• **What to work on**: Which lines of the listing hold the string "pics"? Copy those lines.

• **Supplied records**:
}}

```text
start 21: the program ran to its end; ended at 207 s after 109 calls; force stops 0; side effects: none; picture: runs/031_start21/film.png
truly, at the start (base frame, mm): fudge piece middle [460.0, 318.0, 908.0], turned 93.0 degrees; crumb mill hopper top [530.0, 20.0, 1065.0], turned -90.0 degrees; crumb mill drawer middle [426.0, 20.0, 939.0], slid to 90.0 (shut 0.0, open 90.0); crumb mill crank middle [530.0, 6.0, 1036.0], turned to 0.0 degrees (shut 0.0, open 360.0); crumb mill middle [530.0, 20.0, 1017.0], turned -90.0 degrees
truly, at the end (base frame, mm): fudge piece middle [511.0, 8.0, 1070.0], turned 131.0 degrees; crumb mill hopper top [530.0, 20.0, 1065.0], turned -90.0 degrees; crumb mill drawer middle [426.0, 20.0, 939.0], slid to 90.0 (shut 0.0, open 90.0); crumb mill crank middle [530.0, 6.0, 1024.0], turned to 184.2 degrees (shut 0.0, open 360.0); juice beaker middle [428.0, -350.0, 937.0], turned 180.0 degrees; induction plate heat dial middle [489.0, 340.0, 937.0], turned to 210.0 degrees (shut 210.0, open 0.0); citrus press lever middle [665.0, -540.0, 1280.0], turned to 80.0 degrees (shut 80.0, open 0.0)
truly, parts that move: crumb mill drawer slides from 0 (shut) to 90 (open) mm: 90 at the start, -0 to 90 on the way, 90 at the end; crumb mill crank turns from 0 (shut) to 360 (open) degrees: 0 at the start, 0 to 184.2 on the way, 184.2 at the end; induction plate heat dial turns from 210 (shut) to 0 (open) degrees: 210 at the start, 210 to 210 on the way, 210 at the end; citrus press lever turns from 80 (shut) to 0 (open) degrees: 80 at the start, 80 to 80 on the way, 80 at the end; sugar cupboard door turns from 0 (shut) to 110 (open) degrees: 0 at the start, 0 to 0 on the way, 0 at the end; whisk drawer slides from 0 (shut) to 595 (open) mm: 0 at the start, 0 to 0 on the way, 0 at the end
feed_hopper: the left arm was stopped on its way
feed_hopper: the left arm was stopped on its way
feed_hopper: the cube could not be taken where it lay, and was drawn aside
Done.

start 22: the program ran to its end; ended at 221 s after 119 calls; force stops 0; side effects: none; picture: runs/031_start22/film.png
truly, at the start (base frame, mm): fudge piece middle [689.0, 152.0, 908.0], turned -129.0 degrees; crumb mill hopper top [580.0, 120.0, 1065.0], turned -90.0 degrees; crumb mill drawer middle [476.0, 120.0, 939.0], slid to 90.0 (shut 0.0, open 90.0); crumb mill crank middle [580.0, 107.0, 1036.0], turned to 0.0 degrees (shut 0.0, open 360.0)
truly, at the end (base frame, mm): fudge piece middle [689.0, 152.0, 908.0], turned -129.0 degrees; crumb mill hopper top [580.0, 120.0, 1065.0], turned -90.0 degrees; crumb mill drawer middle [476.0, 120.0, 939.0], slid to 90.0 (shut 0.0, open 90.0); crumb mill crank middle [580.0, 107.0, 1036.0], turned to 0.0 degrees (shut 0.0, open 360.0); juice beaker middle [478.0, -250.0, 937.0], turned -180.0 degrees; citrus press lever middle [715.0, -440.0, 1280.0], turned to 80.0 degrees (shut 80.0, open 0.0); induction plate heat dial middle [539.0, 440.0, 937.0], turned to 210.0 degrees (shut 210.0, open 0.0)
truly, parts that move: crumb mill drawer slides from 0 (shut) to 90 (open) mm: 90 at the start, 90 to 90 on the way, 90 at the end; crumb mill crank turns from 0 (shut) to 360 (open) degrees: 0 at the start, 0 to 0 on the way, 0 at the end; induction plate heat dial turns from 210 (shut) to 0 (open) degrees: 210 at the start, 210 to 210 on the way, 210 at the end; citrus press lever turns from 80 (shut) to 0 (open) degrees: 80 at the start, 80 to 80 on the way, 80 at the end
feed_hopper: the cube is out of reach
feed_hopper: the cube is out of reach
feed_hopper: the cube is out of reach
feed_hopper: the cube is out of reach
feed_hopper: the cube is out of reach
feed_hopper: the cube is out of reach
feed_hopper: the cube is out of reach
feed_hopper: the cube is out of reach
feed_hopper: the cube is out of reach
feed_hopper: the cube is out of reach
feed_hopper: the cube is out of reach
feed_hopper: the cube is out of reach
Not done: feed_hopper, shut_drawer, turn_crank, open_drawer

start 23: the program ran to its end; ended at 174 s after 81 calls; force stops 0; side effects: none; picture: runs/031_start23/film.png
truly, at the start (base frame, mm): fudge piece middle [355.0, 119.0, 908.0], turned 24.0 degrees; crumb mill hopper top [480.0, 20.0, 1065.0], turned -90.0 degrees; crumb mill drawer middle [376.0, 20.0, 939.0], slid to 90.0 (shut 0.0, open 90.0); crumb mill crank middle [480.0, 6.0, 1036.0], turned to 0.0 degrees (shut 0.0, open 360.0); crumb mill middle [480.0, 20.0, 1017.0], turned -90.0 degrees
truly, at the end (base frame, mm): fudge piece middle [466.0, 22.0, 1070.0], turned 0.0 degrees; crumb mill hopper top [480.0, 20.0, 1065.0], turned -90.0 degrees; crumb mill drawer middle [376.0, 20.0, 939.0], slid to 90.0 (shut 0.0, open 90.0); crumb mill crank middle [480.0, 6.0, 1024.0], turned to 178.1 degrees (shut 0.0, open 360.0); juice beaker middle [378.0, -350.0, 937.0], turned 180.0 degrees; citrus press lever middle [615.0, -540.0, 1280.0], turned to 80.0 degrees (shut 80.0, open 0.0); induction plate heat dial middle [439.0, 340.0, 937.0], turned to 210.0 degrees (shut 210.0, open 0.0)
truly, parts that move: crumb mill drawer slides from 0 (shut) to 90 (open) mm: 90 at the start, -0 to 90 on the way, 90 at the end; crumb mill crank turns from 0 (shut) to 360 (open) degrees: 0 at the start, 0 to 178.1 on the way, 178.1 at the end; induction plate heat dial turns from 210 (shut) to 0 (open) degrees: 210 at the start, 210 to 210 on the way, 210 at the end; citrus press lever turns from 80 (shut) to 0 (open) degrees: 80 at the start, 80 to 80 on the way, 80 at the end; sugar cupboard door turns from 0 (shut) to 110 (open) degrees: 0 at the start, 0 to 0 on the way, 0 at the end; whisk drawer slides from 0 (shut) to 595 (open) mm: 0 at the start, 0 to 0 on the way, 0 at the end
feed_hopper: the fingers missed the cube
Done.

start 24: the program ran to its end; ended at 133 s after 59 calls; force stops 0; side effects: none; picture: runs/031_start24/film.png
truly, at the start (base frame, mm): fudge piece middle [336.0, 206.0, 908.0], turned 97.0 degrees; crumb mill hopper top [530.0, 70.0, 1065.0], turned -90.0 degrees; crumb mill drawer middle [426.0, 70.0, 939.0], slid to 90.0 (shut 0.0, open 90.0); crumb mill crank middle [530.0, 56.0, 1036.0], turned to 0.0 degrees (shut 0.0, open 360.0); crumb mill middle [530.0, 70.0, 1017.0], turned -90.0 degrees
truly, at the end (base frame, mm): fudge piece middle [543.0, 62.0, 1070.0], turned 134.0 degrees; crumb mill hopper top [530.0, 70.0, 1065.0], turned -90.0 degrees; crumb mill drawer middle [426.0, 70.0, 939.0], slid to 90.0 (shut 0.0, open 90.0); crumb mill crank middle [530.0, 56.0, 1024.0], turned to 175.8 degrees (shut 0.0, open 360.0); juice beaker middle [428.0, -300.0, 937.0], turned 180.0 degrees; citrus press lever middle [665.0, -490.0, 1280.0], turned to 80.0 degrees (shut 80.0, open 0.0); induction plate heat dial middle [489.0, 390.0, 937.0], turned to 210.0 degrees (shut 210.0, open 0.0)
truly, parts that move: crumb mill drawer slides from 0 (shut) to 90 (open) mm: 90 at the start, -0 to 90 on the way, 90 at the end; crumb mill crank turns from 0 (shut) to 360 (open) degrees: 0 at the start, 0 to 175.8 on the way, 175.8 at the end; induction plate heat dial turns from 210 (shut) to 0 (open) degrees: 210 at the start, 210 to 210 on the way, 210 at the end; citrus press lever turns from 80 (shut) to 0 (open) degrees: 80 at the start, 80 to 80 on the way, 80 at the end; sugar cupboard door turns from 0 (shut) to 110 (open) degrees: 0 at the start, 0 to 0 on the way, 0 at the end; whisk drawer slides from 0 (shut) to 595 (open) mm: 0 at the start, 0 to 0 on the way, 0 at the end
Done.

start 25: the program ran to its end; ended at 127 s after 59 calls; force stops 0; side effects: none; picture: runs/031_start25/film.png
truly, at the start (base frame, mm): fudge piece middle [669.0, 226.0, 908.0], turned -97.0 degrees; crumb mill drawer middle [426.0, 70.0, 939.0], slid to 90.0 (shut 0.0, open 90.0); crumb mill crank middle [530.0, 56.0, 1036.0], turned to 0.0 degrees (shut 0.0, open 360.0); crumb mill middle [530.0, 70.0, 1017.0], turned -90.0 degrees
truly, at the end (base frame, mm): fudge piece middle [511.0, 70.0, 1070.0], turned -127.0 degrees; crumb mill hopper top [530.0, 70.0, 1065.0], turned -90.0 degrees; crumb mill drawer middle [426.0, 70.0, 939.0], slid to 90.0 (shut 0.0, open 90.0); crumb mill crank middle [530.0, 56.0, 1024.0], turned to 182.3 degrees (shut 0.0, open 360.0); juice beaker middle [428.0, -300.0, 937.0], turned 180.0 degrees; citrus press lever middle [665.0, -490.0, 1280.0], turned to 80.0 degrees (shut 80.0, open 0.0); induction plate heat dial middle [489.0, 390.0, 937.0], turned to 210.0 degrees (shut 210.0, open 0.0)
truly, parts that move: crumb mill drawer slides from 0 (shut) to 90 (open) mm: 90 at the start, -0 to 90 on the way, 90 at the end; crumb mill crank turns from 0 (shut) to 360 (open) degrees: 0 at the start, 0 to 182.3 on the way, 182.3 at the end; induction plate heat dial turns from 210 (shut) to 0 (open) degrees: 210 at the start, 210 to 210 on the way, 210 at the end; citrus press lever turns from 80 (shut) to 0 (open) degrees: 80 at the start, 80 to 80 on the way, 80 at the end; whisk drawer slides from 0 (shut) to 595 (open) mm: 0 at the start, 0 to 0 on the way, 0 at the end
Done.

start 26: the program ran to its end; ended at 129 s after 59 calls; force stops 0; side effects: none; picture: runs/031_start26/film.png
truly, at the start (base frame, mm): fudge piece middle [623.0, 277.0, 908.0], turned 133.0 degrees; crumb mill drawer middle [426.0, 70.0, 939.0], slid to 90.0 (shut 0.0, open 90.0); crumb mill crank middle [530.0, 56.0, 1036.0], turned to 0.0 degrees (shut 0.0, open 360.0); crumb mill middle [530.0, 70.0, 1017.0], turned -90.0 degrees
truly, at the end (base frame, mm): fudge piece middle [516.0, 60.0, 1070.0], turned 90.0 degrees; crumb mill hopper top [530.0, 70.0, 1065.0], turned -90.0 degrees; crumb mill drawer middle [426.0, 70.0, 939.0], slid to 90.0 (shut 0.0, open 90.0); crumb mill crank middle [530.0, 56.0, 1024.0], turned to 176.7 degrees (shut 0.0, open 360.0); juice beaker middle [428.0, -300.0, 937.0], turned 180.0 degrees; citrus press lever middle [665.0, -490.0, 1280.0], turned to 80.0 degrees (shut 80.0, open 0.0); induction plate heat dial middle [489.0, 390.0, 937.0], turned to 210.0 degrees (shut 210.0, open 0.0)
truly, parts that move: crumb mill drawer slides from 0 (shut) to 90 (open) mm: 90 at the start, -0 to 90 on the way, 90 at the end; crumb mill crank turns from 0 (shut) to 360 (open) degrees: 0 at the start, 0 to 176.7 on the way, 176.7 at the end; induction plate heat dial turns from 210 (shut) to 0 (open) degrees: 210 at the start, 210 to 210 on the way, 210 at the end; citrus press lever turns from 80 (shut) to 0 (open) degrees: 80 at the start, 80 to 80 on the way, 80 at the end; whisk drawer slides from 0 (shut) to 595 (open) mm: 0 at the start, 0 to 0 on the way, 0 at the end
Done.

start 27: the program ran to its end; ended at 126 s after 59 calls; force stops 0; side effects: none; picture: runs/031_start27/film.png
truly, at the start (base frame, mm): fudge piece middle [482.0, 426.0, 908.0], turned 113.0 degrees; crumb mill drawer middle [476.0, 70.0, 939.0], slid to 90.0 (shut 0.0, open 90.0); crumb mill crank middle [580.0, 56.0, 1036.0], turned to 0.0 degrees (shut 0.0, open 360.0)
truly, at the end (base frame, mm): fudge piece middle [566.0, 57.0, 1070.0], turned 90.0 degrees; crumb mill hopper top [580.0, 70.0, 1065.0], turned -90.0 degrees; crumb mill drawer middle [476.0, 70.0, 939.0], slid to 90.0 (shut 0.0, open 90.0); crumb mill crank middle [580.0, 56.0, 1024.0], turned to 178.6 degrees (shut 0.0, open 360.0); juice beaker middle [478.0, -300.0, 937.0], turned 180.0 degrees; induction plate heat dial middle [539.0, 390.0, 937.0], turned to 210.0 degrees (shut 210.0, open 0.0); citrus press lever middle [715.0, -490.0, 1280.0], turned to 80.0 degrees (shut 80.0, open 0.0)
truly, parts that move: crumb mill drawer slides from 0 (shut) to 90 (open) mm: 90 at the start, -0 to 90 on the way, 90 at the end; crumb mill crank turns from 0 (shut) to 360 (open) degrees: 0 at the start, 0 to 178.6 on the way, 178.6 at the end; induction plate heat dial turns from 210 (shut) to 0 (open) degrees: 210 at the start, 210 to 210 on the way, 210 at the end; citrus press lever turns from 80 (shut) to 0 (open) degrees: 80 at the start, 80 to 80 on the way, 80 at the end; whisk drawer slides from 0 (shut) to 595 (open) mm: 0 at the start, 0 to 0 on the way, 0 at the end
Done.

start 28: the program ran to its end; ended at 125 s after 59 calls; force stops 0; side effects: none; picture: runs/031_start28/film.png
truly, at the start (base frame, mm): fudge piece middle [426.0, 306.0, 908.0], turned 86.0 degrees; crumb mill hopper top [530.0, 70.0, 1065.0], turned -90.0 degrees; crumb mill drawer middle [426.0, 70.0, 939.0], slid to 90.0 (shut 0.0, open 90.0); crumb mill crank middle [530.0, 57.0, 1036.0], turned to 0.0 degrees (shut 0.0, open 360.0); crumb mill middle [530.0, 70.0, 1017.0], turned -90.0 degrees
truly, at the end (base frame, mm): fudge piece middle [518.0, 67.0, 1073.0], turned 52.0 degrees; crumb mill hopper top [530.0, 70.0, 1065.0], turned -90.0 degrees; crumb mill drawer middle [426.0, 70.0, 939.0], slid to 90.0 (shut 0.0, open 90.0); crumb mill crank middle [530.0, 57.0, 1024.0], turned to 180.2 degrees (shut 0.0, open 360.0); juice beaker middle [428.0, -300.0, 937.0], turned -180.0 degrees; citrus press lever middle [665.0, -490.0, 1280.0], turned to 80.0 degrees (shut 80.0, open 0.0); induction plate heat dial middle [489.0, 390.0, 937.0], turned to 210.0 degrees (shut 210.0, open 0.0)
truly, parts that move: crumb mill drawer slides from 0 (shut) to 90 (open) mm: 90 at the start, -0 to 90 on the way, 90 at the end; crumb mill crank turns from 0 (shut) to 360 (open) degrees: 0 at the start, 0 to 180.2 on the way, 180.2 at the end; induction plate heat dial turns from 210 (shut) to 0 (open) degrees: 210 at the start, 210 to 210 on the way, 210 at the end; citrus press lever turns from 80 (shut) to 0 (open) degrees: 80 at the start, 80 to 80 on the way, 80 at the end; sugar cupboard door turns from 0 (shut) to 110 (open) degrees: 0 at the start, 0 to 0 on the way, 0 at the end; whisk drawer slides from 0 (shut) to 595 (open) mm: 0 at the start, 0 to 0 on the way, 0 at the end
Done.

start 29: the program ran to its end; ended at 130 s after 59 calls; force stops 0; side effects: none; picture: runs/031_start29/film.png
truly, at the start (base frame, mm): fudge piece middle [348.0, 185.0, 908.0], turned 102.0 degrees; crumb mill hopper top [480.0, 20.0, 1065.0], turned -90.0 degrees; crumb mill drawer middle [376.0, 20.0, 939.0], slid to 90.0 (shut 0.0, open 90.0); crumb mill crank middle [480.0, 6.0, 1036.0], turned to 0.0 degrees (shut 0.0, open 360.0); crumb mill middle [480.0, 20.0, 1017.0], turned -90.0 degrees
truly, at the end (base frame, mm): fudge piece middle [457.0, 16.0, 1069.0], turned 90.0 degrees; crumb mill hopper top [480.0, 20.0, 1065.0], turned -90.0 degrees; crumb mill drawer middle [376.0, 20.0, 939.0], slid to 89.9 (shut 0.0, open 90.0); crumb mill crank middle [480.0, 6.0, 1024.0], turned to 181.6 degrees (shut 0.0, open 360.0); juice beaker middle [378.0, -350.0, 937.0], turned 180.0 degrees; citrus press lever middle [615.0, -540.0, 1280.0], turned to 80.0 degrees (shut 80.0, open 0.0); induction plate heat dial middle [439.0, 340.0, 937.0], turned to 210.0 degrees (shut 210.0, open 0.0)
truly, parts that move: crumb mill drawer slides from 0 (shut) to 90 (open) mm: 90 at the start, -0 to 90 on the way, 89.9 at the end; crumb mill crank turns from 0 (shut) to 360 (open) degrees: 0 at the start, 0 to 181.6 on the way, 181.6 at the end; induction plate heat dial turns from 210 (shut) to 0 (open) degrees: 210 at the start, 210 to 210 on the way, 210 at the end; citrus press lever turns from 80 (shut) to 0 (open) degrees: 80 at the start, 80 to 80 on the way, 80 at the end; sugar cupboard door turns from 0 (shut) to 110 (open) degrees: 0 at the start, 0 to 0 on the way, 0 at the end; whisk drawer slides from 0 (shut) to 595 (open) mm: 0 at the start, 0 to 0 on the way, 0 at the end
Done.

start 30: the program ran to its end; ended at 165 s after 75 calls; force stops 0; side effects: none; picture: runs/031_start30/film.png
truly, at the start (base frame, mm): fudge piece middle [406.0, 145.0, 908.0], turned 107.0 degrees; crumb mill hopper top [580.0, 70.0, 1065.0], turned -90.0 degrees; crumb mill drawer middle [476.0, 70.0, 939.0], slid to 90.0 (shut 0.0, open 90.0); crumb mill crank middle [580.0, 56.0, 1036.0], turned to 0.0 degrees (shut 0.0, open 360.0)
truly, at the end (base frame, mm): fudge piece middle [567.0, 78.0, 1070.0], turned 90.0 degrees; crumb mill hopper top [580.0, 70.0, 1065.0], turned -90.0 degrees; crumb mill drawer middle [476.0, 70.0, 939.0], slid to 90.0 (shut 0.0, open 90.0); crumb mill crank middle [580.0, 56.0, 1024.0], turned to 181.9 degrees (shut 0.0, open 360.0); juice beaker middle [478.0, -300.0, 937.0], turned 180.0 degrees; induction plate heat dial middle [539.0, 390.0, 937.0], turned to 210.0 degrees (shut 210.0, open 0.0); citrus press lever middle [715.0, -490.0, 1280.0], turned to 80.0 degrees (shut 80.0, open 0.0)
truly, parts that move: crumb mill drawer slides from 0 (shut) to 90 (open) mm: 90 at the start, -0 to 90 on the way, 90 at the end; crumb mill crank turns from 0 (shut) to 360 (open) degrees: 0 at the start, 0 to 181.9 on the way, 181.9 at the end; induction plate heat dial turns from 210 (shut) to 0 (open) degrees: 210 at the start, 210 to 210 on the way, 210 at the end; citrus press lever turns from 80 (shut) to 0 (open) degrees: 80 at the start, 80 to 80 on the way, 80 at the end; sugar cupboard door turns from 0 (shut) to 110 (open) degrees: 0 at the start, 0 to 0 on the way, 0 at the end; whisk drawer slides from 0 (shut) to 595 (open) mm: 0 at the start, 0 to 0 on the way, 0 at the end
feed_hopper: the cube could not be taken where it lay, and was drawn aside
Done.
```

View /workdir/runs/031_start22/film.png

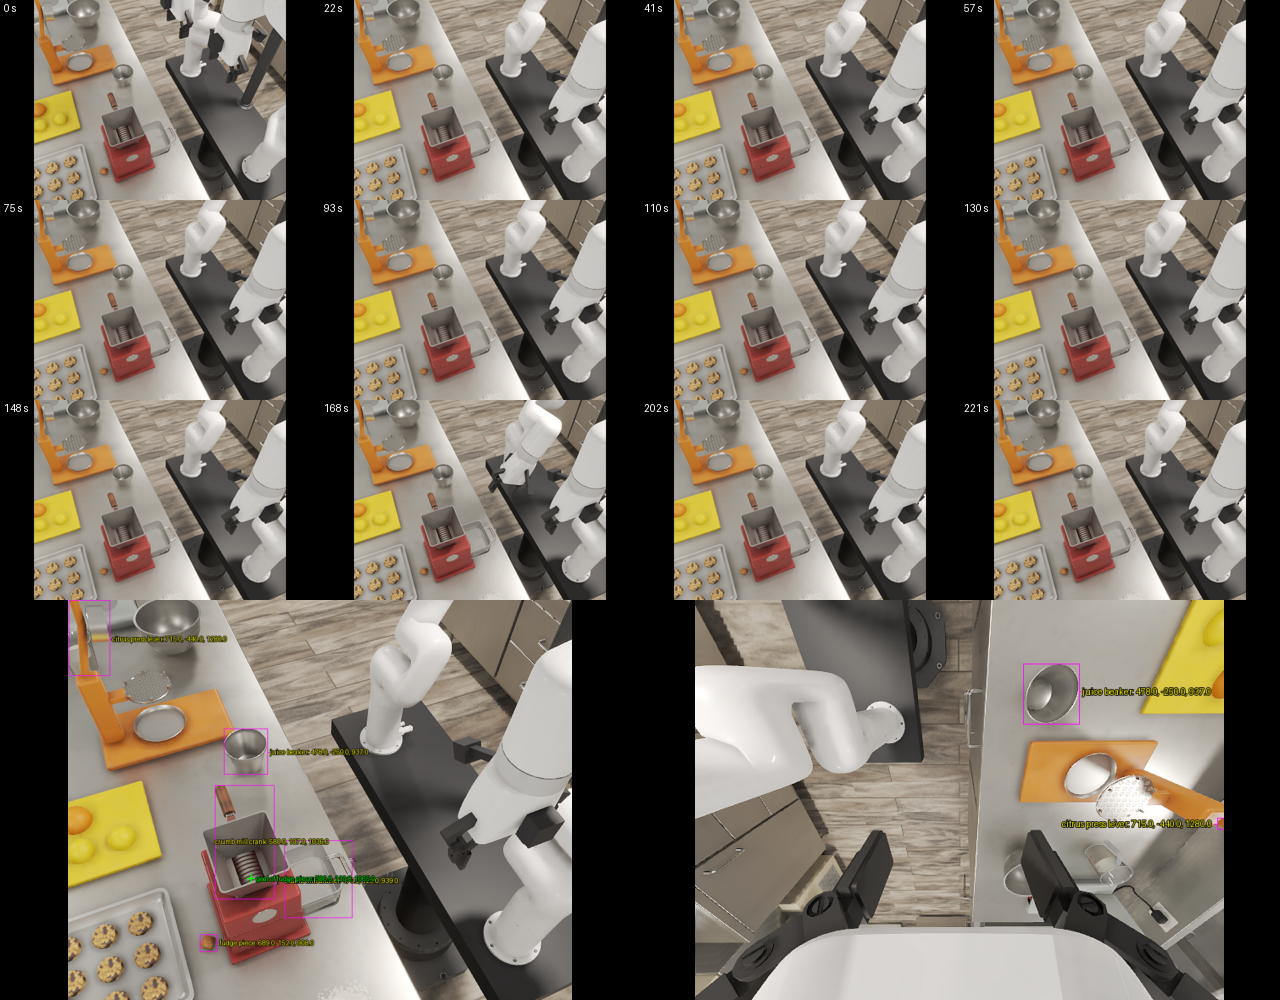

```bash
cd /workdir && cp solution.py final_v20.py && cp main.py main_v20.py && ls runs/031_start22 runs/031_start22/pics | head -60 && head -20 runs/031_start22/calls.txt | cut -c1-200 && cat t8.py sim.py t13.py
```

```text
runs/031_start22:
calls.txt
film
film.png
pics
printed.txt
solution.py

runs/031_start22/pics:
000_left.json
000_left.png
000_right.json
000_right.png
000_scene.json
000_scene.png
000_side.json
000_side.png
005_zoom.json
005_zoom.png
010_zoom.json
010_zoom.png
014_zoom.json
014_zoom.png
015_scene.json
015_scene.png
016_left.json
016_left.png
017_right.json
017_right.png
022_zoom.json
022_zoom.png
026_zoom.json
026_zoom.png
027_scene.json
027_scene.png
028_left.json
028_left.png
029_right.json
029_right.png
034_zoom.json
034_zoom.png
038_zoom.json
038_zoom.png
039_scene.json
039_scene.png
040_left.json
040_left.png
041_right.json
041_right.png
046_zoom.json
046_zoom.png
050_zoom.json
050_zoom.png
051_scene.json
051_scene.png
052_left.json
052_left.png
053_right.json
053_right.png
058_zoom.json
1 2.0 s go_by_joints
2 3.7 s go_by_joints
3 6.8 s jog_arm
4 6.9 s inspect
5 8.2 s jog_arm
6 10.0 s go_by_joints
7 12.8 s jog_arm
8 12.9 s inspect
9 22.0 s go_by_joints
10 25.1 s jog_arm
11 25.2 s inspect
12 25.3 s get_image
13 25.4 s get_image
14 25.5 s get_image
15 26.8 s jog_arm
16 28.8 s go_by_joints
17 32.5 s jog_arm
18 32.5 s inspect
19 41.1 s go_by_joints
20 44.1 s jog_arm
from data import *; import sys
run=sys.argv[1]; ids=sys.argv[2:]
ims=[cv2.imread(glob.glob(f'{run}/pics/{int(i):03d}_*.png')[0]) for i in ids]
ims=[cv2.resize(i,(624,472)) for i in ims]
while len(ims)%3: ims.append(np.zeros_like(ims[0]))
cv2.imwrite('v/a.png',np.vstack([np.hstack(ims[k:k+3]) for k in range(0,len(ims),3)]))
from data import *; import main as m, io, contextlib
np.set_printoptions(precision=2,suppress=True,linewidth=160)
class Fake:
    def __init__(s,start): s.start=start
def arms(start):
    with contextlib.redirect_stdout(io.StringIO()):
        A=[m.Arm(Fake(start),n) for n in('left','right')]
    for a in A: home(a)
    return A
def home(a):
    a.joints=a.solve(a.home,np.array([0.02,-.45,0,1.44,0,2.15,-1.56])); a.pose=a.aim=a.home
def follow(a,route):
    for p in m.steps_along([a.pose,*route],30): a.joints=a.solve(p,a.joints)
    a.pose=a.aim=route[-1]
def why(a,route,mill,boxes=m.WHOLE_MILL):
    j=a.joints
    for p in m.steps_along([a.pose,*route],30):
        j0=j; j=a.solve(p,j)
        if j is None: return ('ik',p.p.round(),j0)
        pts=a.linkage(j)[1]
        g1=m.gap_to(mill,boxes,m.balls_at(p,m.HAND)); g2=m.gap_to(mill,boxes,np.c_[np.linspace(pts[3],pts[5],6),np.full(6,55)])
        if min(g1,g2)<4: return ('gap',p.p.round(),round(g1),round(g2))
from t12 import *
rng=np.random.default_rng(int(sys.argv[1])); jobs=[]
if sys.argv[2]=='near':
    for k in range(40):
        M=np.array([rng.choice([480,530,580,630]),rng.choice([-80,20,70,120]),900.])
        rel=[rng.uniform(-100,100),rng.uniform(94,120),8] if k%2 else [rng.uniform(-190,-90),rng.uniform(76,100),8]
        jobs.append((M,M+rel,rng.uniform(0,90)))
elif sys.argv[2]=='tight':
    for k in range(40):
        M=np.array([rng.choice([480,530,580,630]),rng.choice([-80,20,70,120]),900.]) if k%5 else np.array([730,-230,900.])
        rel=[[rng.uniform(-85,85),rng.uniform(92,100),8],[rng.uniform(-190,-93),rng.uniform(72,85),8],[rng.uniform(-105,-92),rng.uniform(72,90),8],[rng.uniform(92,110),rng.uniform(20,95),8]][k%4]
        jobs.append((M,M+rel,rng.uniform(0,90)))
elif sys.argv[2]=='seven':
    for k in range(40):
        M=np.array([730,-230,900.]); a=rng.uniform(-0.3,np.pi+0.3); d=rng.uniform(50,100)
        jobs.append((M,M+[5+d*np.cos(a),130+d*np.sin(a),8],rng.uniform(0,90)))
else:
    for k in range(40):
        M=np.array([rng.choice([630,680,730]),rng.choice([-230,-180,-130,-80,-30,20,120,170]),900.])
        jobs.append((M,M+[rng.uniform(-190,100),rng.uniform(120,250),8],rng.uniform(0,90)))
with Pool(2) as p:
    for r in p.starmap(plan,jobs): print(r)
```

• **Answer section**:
cd /workdir && cp solution.py final_v20.py && cp main.py main_v20.py && ls runs/031_start22 runs/031_start22/pics | head -60 && head -20 runs/031_start22/calls.txt | cut -c1-200 && cat t8.py sim.py t13.py
pics
runs/031_start22/pics:
ims=[cv2.imread(glob.glob(f'{run}/pics/{int(i):03d}_*.png')[0]) for i in ids]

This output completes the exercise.